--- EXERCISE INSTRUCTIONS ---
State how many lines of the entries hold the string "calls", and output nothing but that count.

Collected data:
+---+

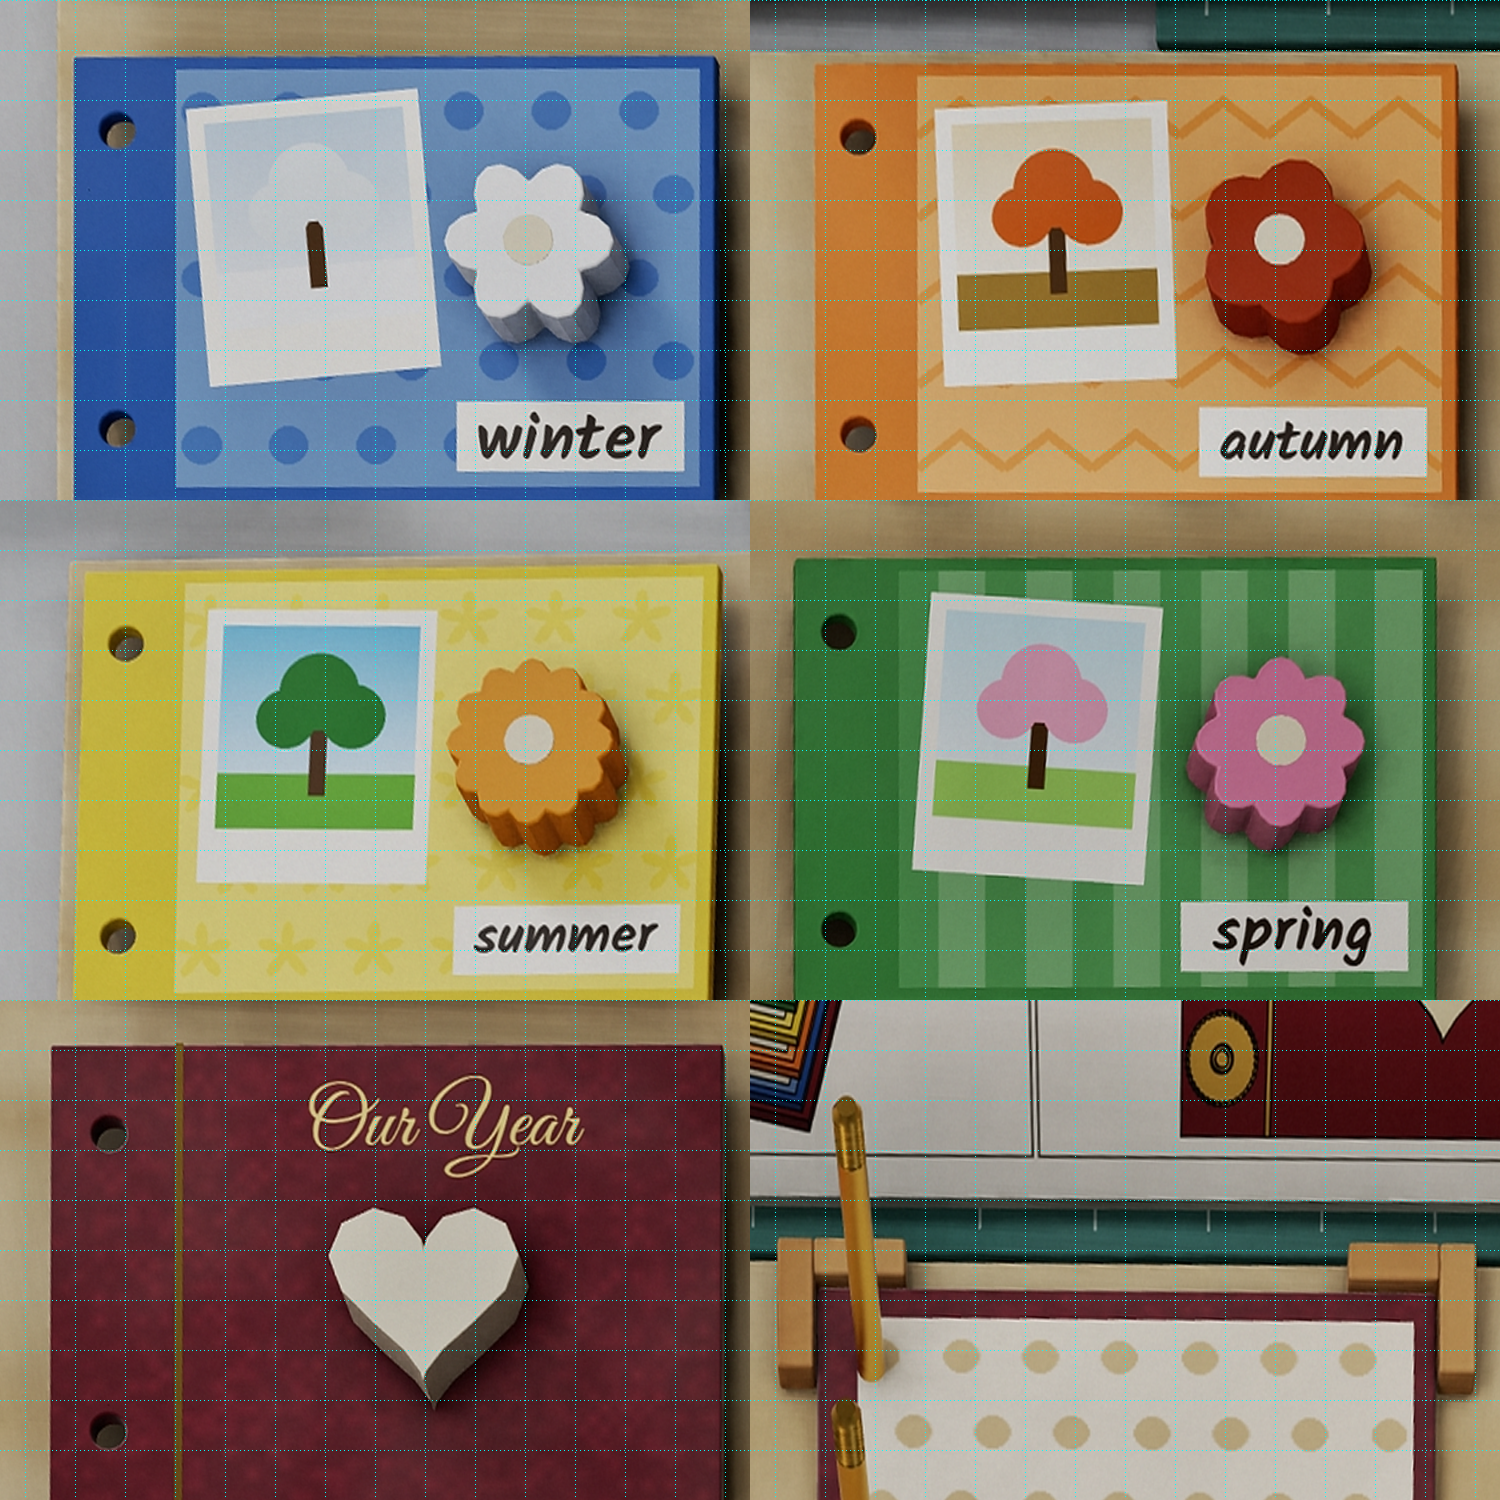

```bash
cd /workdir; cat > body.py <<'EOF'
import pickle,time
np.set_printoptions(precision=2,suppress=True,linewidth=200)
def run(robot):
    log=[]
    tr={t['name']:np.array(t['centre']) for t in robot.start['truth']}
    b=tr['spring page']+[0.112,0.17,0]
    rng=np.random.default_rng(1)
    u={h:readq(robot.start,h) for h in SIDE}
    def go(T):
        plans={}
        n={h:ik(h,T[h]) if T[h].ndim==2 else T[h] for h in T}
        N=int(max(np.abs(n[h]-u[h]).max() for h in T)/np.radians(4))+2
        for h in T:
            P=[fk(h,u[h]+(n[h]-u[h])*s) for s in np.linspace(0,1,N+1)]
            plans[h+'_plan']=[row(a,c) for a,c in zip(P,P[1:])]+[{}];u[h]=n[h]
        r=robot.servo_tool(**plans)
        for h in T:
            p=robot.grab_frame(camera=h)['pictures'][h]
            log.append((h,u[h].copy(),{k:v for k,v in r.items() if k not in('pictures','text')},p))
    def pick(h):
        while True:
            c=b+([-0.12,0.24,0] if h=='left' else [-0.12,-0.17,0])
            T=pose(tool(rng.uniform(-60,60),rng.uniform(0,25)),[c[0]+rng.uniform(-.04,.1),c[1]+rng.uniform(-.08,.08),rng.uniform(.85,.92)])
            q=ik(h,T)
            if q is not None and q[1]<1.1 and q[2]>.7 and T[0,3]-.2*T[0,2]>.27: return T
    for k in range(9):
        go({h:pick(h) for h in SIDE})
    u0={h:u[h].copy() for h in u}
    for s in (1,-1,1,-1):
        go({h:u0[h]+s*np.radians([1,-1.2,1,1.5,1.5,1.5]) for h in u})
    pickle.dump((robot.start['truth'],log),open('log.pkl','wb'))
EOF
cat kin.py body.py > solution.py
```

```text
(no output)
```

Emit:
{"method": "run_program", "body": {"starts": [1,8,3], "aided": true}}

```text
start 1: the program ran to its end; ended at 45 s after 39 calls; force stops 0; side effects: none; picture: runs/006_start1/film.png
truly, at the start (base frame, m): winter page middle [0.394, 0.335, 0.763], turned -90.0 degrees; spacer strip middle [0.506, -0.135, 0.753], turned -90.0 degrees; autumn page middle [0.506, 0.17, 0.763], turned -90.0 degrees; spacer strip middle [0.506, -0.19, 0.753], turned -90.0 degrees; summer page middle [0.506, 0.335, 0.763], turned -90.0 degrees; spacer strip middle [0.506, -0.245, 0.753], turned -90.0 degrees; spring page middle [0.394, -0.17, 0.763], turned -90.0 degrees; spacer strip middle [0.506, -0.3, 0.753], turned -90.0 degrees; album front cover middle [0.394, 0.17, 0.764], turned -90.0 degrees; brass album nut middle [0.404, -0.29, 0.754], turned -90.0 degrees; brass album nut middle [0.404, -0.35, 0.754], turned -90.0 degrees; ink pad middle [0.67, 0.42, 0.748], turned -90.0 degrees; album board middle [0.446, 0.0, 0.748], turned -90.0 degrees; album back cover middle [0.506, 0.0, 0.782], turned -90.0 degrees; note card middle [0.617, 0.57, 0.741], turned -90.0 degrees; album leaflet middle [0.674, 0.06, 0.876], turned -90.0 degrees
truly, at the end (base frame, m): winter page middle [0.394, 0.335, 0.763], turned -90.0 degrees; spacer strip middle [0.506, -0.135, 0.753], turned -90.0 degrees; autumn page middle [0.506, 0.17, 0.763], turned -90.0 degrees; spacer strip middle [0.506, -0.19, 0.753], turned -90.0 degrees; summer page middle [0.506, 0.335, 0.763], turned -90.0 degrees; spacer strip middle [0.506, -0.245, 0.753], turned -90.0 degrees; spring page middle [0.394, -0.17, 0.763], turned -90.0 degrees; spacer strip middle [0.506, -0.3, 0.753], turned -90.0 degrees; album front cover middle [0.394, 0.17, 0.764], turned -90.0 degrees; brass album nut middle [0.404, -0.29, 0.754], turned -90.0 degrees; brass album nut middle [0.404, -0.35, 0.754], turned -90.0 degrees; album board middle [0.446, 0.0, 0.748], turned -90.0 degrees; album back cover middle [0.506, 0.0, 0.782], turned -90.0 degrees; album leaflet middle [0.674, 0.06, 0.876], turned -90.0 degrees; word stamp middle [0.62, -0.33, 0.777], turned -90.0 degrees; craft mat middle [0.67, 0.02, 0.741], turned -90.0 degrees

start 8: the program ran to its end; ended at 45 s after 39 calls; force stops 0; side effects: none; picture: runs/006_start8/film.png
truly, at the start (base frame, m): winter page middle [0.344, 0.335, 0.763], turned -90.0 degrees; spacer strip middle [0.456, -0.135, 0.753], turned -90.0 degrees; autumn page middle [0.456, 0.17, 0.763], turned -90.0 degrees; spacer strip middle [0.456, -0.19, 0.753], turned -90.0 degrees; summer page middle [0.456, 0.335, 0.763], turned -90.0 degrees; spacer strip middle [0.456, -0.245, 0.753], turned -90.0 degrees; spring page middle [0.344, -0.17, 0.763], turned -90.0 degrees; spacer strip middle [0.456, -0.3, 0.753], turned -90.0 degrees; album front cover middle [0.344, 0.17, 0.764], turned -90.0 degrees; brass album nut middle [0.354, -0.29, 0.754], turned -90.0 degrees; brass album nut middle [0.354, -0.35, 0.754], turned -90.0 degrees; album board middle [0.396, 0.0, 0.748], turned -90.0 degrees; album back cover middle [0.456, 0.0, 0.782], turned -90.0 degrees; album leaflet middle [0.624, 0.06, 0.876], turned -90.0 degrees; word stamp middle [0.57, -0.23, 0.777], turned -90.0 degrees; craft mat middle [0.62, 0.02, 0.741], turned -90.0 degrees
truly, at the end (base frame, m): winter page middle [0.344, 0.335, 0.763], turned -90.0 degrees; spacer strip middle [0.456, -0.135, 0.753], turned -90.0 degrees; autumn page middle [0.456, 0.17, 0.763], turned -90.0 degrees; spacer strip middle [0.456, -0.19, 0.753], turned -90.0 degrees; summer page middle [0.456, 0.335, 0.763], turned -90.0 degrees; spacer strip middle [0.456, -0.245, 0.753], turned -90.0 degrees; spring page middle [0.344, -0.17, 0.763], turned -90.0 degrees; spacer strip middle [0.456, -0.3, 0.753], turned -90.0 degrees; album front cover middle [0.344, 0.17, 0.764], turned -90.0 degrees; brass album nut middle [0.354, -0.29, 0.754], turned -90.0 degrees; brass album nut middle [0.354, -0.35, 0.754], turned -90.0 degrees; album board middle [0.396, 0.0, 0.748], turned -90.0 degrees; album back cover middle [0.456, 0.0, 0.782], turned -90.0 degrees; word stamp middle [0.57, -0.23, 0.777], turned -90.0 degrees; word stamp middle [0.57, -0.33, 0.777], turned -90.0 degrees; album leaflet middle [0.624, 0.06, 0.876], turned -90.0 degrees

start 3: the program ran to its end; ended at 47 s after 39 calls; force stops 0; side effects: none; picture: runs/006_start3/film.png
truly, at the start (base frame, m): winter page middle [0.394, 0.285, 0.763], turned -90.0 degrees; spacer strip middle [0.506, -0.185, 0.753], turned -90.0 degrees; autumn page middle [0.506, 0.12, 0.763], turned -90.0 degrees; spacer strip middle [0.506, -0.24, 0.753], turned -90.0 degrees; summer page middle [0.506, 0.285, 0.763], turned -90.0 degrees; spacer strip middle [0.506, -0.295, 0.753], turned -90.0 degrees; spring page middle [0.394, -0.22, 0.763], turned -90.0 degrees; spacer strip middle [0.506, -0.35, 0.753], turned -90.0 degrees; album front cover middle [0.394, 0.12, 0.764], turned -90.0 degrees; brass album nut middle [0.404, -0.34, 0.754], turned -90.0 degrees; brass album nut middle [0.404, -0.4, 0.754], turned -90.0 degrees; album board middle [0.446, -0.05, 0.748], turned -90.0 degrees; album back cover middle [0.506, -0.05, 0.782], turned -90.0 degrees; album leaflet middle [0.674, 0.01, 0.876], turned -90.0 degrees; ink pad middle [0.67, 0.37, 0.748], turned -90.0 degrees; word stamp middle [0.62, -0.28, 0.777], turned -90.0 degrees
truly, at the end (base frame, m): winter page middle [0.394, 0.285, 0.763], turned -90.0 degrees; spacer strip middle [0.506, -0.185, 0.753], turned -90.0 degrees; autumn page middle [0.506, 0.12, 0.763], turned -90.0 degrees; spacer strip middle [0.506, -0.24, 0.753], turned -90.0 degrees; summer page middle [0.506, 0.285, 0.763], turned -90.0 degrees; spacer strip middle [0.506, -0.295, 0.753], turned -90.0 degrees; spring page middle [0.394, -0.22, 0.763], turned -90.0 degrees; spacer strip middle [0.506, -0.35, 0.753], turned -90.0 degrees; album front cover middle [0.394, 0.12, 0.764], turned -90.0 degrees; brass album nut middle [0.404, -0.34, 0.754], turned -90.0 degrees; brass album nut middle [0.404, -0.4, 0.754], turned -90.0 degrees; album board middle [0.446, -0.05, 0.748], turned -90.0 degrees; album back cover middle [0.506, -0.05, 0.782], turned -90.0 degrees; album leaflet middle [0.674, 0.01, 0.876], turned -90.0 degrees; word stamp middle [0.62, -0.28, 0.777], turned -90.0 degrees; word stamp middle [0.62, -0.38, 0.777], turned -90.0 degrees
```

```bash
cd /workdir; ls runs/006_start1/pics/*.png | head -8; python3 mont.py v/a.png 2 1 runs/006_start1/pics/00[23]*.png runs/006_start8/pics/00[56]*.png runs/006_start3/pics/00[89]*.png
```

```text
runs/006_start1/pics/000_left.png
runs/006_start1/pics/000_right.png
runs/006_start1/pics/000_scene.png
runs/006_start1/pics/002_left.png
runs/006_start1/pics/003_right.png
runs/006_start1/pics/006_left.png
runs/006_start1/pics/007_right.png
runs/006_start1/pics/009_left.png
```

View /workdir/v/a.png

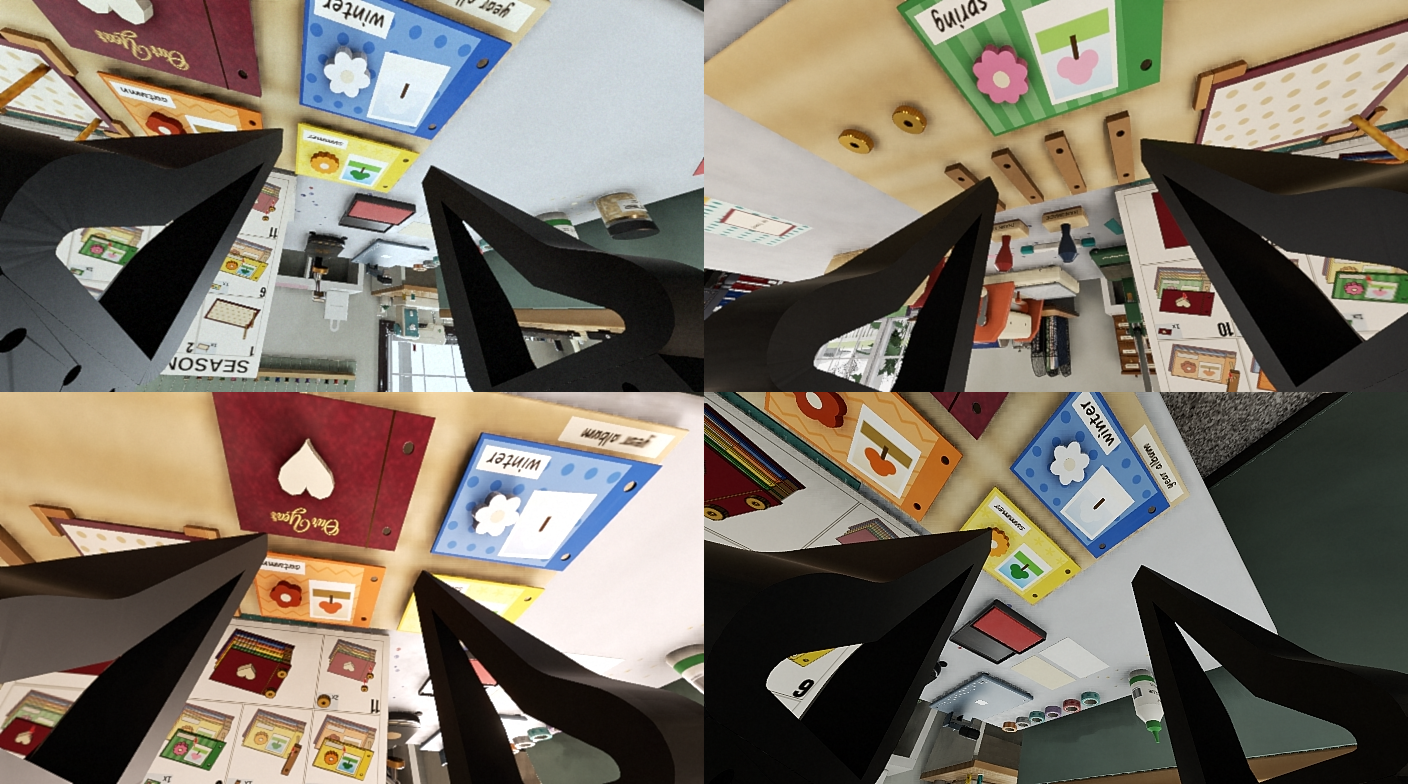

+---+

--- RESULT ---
3